The oxidation state of manganese in the product obtained in a reaction of potassium permanganate and hydrogen peroxide in basic medium is____.

Answer 1

Correct Answer: 4

To determine the oxidation state of manganese in the product obtained from the reaction of potassium permanganate (KMnO₄) with hydrogen peroxide (H₂O₂) in a basic medium, we need to analyze the redox reaction.

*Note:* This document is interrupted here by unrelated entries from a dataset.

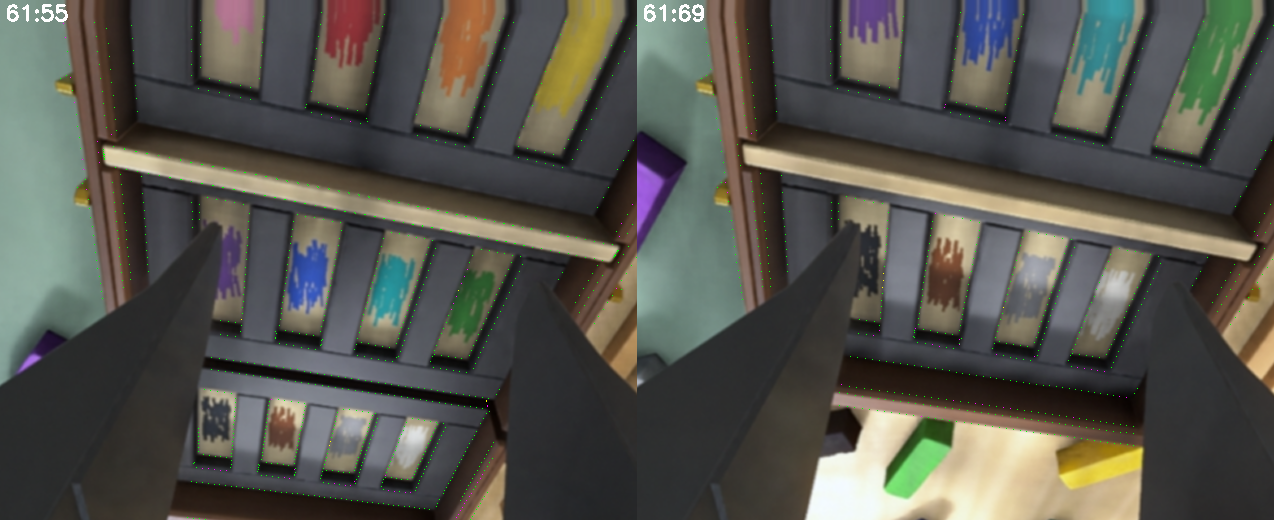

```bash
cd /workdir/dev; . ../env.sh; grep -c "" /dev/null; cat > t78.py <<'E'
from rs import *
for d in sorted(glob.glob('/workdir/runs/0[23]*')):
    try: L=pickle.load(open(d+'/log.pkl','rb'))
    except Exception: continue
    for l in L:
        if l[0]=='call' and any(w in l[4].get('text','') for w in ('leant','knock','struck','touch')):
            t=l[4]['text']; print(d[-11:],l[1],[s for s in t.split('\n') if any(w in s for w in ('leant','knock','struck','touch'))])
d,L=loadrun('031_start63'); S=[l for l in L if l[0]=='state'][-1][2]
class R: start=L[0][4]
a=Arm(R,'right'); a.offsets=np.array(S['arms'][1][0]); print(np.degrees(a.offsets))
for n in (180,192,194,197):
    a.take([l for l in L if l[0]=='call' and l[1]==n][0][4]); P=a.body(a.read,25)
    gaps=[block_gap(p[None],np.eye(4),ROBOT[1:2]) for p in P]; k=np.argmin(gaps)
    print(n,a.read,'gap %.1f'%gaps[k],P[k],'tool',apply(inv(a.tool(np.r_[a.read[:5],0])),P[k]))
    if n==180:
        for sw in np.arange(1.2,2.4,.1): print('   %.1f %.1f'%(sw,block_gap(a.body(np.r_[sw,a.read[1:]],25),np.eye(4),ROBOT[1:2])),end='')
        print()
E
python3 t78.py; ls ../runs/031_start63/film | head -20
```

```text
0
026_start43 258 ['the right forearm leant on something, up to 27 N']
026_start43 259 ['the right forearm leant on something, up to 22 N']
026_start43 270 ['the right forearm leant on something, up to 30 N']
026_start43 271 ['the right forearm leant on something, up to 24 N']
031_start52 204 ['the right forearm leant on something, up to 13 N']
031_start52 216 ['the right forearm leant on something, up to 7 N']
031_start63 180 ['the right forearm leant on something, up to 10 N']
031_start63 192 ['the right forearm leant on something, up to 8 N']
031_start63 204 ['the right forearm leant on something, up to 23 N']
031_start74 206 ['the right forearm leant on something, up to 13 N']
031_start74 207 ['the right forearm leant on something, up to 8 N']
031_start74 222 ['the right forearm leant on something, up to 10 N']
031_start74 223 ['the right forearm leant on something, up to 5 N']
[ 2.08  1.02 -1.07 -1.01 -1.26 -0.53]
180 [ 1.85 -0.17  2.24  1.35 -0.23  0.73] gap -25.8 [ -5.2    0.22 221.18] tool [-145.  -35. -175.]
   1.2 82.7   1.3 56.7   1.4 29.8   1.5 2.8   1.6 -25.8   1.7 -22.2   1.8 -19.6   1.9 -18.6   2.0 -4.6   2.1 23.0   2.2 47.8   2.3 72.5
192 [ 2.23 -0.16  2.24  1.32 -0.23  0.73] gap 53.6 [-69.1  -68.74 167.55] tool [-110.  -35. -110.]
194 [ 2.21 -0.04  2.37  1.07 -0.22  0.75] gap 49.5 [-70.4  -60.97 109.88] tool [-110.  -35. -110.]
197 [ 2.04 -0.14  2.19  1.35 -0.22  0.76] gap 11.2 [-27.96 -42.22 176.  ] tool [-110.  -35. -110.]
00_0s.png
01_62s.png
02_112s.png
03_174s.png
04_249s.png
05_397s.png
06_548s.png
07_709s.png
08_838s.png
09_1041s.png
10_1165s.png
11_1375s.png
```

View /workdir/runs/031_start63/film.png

In basic medium, the half-reactions can be represented as follows:

• Reduction half-reaction (Mn):
  \(MnO_4^- + e^- \rightarrow MnO_2(s)\)
  This represents a change from +7 to an oxidation state of +4 for manganese, as \(MnO_4^-\) is reduced to \(MnO_2\).
• Oxidation half-reaction (H₂O₂):
  \(H_2O_2 \rightarrow O_2 + 2e^- + 2H^+\)
  In basic medium, this simplifies to:
  \(2OH^- \rightarrow O_2 + 2e^- + 2H_2O\)

By combining and balancing these reactions, we ensure that the electrons lost in the oxidation half-reaction match those gained in the reduction half-reaction, achieving a balanced equation. Ultimately, the manganese from KMnO₄ is reduced to MnO₂, where manganese has an oxidation state of +4 in \(MnO_2\).

Therefore, the oxidation state of manganese in the product is +4. This value is confirmed to fall within the given range of 4.